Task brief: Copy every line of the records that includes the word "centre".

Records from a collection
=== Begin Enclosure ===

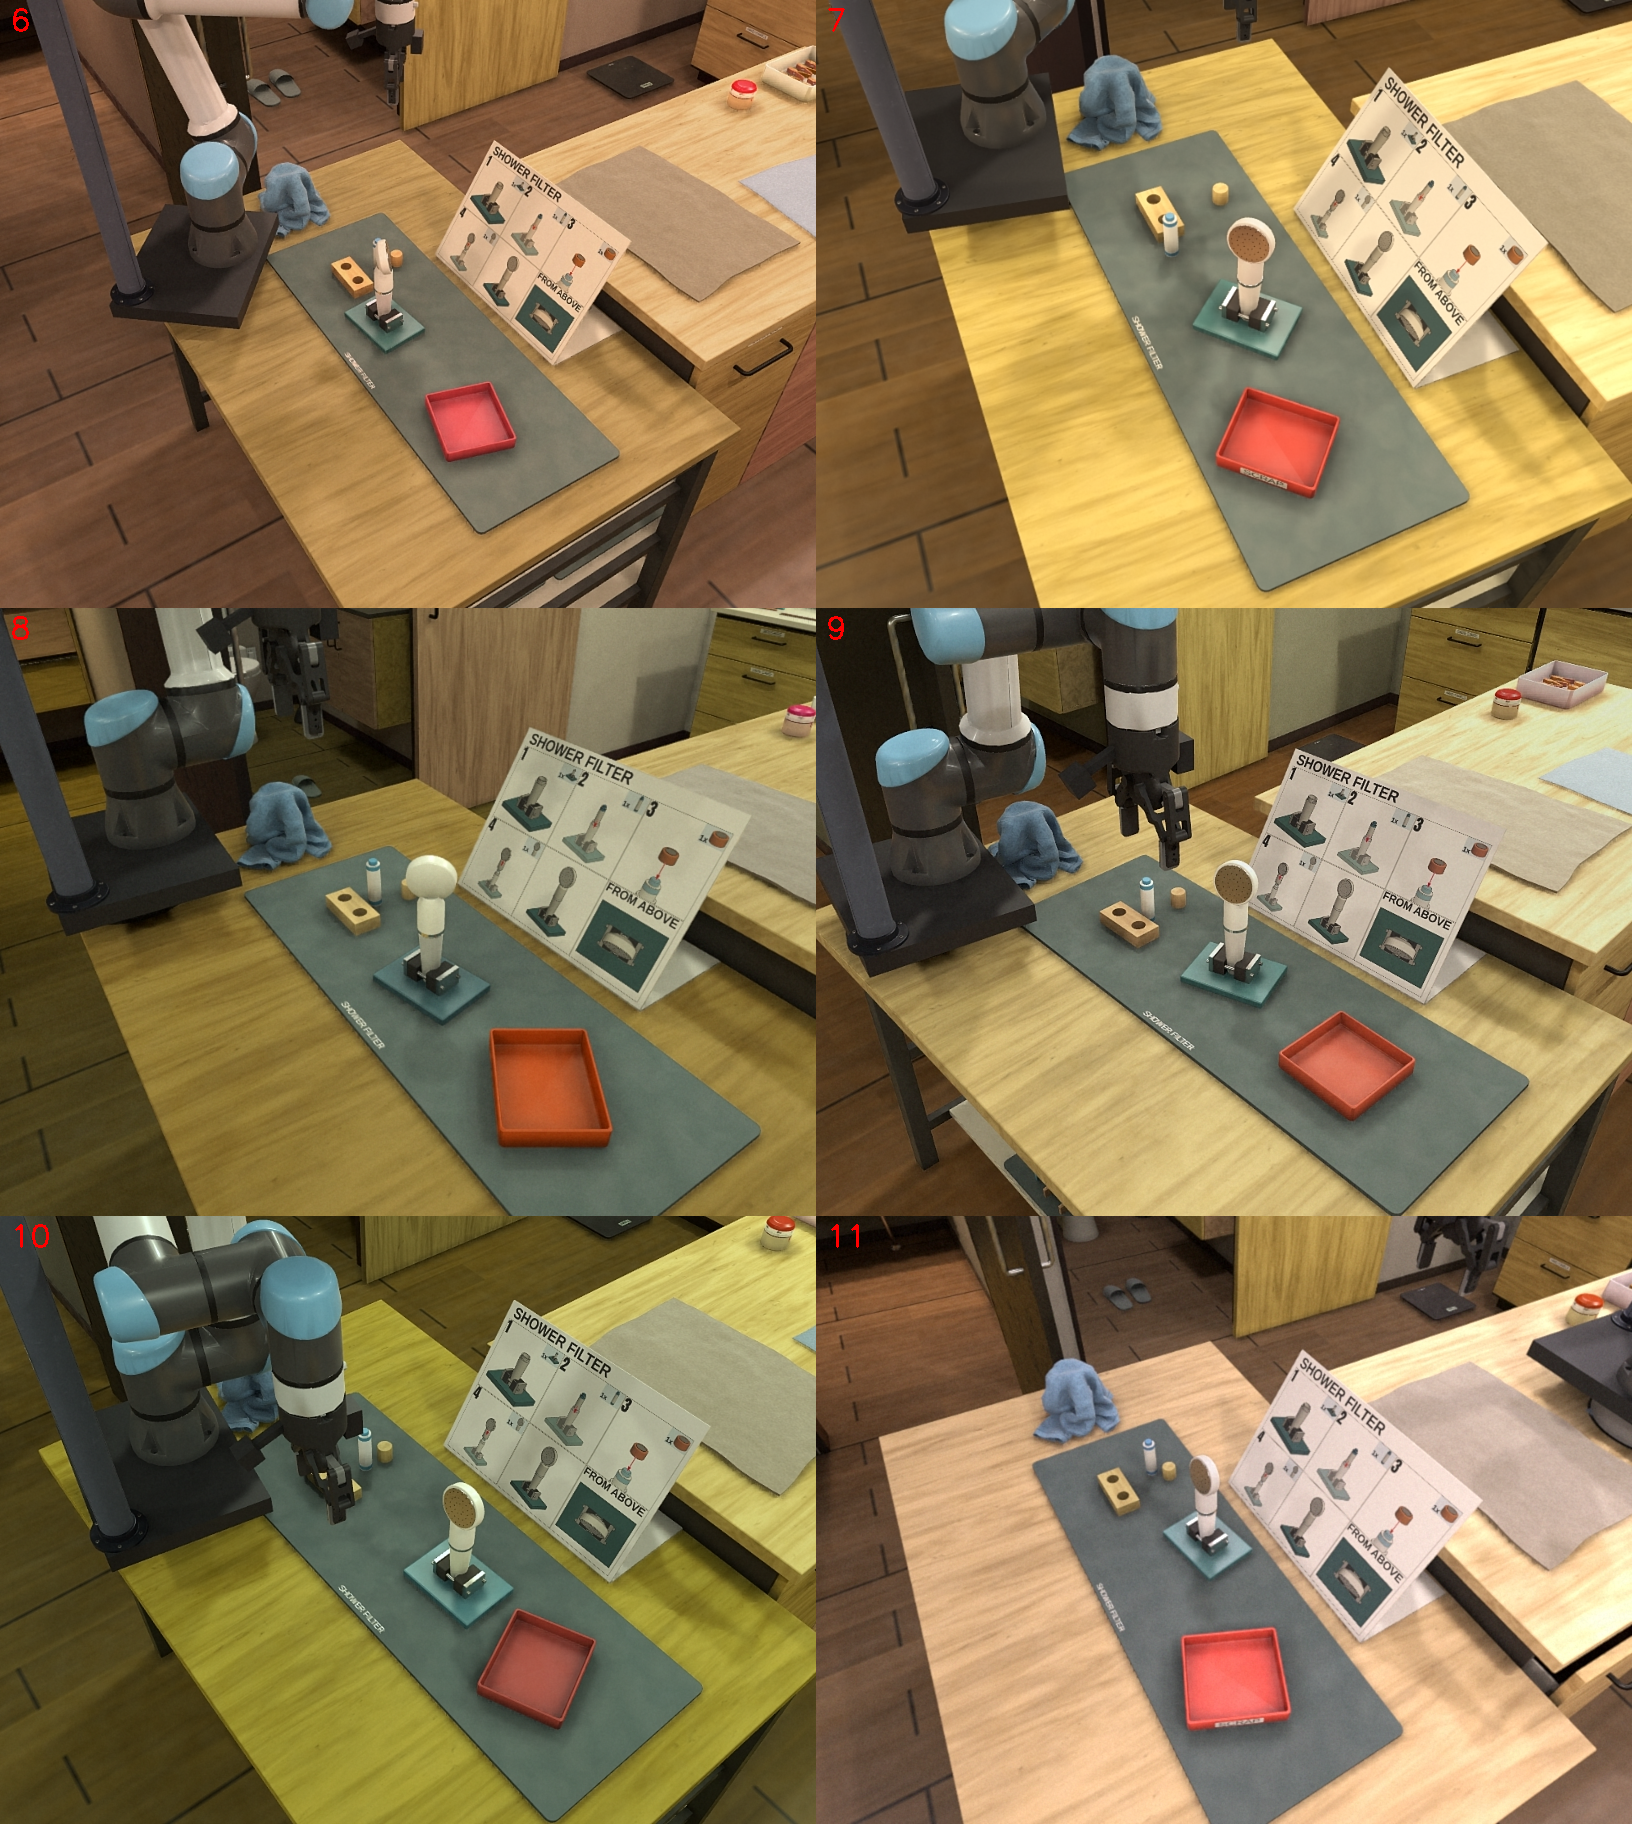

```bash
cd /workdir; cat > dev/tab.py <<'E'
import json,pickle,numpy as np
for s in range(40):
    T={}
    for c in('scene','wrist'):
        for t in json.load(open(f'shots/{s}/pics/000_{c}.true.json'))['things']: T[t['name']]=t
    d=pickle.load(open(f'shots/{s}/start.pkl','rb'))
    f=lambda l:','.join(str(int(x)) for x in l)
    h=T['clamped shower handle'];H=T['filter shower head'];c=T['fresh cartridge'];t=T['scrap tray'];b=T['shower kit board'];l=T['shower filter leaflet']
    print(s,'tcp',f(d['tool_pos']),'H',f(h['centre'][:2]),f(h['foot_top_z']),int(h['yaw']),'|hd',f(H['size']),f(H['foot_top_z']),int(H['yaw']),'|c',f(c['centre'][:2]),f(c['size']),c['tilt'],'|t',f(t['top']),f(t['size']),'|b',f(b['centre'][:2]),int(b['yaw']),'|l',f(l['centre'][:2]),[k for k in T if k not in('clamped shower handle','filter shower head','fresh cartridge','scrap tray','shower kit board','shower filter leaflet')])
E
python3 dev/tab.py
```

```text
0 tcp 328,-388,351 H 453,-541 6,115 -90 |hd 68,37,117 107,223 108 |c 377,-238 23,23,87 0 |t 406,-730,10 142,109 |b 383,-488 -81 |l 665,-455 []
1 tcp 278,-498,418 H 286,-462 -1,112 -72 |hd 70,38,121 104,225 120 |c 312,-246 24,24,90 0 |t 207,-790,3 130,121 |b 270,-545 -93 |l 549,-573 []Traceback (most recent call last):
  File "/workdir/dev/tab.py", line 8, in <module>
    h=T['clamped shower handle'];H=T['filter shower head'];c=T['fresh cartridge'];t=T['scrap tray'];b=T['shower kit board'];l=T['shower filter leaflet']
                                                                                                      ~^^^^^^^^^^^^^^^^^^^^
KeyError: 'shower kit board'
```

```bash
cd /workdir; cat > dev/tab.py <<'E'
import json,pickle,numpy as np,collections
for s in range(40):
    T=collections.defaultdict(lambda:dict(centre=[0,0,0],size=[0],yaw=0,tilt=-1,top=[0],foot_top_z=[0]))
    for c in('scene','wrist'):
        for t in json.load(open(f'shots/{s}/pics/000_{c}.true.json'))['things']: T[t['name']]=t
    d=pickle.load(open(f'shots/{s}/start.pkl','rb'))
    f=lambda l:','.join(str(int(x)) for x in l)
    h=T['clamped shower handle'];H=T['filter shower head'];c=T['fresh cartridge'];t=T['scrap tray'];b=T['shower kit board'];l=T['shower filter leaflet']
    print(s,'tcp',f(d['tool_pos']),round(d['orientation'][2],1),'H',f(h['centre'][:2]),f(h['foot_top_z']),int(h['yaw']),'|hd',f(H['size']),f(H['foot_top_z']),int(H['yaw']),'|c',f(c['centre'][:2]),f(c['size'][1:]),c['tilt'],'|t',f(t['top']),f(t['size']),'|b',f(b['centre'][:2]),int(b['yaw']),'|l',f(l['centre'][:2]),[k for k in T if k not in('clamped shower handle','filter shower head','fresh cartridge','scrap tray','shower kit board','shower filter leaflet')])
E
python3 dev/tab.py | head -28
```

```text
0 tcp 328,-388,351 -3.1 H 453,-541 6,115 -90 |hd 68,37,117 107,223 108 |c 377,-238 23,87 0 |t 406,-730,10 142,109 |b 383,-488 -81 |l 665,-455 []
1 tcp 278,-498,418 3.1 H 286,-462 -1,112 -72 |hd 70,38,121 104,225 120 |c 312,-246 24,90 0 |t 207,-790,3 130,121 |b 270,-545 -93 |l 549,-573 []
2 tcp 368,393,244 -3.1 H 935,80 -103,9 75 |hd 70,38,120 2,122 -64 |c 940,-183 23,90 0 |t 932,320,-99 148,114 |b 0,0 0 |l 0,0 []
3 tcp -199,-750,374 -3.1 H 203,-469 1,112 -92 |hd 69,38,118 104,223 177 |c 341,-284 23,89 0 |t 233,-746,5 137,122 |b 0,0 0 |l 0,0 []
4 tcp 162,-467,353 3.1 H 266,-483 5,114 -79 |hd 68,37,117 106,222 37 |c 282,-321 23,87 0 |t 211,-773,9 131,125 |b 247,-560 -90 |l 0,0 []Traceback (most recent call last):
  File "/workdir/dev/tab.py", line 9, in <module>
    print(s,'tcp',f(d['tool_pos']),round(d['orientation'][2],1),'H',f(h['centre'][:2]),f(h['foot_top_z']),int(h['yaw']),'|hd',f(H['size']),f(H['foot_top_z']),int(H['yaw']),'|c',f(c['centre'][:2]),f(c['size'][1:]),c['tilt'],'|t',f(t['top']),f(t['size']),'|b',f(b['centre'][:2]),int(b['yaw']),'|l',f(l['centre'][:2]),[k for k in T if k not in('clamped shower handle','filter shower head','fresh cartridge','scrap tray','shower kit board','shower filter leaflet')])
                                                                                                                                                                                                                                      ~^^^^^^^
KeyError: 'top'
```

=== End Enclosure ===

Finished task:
    print(s,'tcp',f(d['tool_pos']),'H',f(h['centre'][:2]),f(h['foot_top_z']),int(h['yaw']),'|hd',f(H['size']),f(H['foot_top_z']),int(H['yaw']),'|c',f(c['centre'][:2]),f(c['size']),c['tilt'],'|t',f(t['top']),f(t['size']),'|b',f(b['centre'][:2]),int(b['yaw']),'|l',f(l['centre'][:2]),[k for k in T if k not in('clamped shower handle','filter shower head','fresh cartridge','scrap tray','shower kit board','shower filter leaflet')])
    T=collections.defaultdict(lambda:dict(centre=[0,0,0],size=[0],yaw=0,tilt=-1,top=[0],foot_top_z=[0]))
    print(s,'tcp',f(d['tool_pos']),round(d['orientation'][2],1),'H',f(h['centre'][:2]),f(h['foot_top_z']),int(h['yaw']),'|hd',f(H['size']),f(H['foot_top_z']),int(H['yaw']),'|c',f(c['centre'][:2]),f(c['size'][1:]),c['tilt'],'|t',f(t['top']),f(t['size']),'|b',f(b['centre'][:2]),int(b['yaw']),'|l',f(l['centre'][:2]),[k for k in T if k not in('clamped shower handle','filter shower head','fresh cartridge','scrap tray','shower kit board','shower filter leaflet')])
    print(s,'tcp',f(d['tool_pos']),round(d['orientation'][2],1),'H',f(h['centre'][:2]),f(h['foot_top_z']),int(h['yaw']),'|hd',f(H['size']),f(H['foot_top_z']),int(H['yaw']),'|c',f(c['centre'][:2]),f(c['size'][1:]),c['tilt'],'|t',f(t['top']),f(t['size']),'|b',f(b['centre'][:2]),int(b['yaw']),'|l',f(l['centre'][:2]),[k for k in T if k not in('clamped shower handle','filter shower head','fresh cartridge','scrap tray','shower kit board','shower filter leaflet')])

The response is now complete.